La Barriada/Martín Aguilar/Divide y vencerás

Luego que este viernes la jefa de gobierno, Claudia Sheinbaum anunciara que ahora si se va a reunir con todos los alcaldes de oposición después de que terminen las impugnaciones ante el Tribunal Electoral del Poder Judicial de la Federación, que si se hacemos memoria esto sería hasta por agosto, pese a que faltaría un mes para que los nuevos alcaldes y diputados locales entren en funciones.
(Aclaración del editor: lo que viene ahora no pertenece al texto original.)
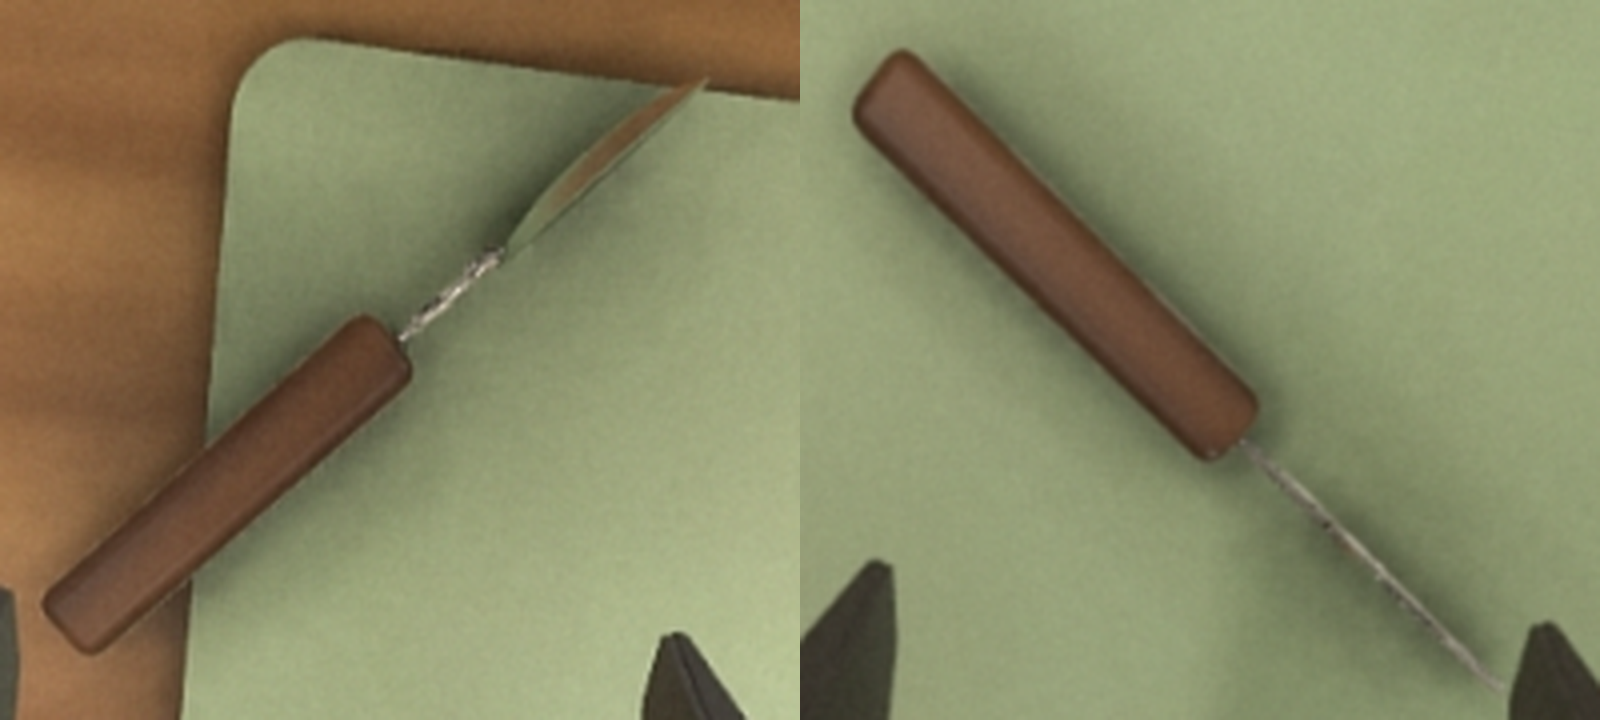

Y tras anunciar la creación de su bloque, los siete alcaldes de Morena rechazaron que la Ciudad de México haya quedado dividida en dos, tras la paliza que la oposición le dio a la 4T en la mayoría de las alcaldías.

 

Sólo que, casi a la misma hora, los nueve alcaldes de la alianza PRI-PAN-PRD hacían su propio evento, para constituir su bloque opositor y presionar a Claudia Sheinbaum con dos temas básicos: abasto de agua potable y mejoramiento de la seguridad en sus demarcaciones.

 

Y ni modo que la jefa de Gobierno diga que no apoyará esas sentidas demandas ciudadanas que, por cierto, no son solamente de la clase media aspiracionista, sino de la ciudadanía de todas las demarcaciones. 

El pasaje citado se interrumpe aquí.